Proxy Statement Pursuant to Section 14(a) of the

Securities Exchange Act of 1934

(Amendment No.     )

 

 

Filed by the Registrant   ☒

Filed by a Party other than the Registrant   ☐

Check the appropriate box:

 

Preliminary Proxy Statement

 

Confidential, for Use of the Commission Only (as permitted by Rule 14a-6(e)(2))

 

Definitive Proxy Statement

 

Definitive Additional Materials

 

Soliciting Material Pursuant to §240.14a-12

SCHRÖDINGER, INC.

(Name of registrant as specified in its charter)

(Name of person(s) filing proxy statement, if other than the registrant)

Payment of Filing Fee (Check all boxes that apply):

 

No fee required.

 

Fee paid previously with preliminary materials.

 

Fee computed on table in exhibit required by Item 25(b) per Exchange Act Rules 14a-6(i)(1) and 0-11.

 

 

 


LOGO

SUPPLEMENT TO PROXY STATEMENT

2022 ANNUAL MEETING OF STOCKHOLDERS

To be held on Wednesday, June 15, 2022

Schrödinger, Inc. (the “Company”) is filing this supplement on June 9, 2022 to update information contained in the Company’s Definitive Proxy Statement filed with the U.S. Securities and Exchange Commission (the “SEC”) on April 28, 2022, as supplemented by the supplements filed with the SEC on April 29, 2022 and May 19, 2022 (as so supplemented, the “Proxy Statement”), and made available to the Company’s stockholders in connection with the solicitation of proxies on behalf of the board of directors of the Company for its annual meeting of stockholders to be held on June 15, 2022, or any adjournment or postponement thereof (the “Annual Meeting”).

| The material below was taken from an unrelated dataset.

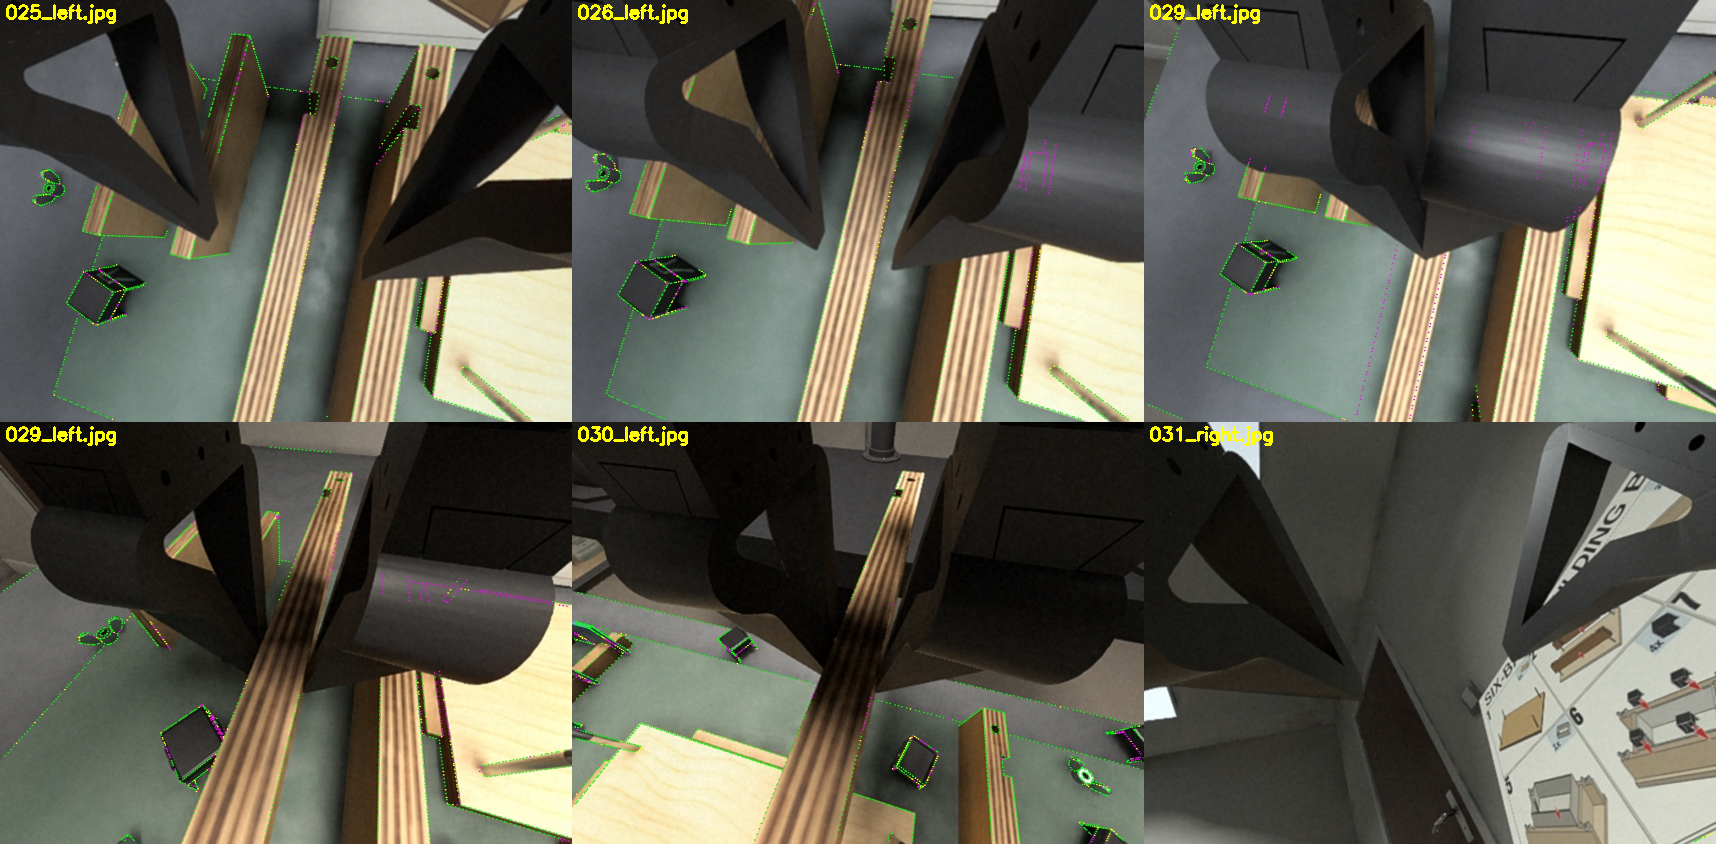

At the Annual Meeting, stockholders are being asked, among other things, to vote on a proposal to elect three Class II directors, Jeffrey Chodakewitz, Michael Lynton and Nancy A. Thornberry, each to serve for a three-year term expiring at the 2025 annual meeting of stockholders and until his or her respective successor has been duly elected and qualified, which is identified in the Proxy Statement as Proposal No. 1. This supplement is being filed to provide updated information about a director nominee’s biographical information and to provide additional information and context to help stockholders evaluate Proposal No. 1. The Company urges you to read the Proxy Statement and this supplement in their entirety. Except as specifically supplemented by the information contained herein, all information set forth in the Proxy Statement remains unchanged. To the extent that information in this supplement differs from or updates information contained in the Proxy Statement, the information in this supplement is more current.

Proposal No. 1 – Election of Three Class II Directors

Our board of directors has recommended that stockholders vote FOR the election of all three Class II directors, including Michael Lynton, a member of our board of directors since January 2018 and the current chairman of our board of directors. Mr. Lynton currently serves as a director at five public companies, including Schrödinger, Inc., and discussions with our stockholders provided important feedback on Mr. Lynton’s current board commitments, as he is considered “overboarded” by certain of our stockholders. In order to align his commitments to address these stockholder concerns, Mr. Lynton has committed to reduce the number of public company boards of directors on which he serves to no more than four within one year of the Annual Meeting. We believe that Mr. Lynton is able to continue to devote sufficient time to fulfill his duties to Schrödinger, Inc., as evidenced by his exemplary attendance record at meetings of our board of directors. We also believe that Mr. Lynton has been, and will continue to be, an effective and engaged director who possesses beneficial experience, perspective and skills, and that re-electing him to the board of directors of Schrödinger, Inc. is in the best interest of our stockholders.

The board of directors recommend voting “FOR” the election of Michael Lynton as a Class II director for a three-year term ending at the annual meeting of stockholders to be held in 2025.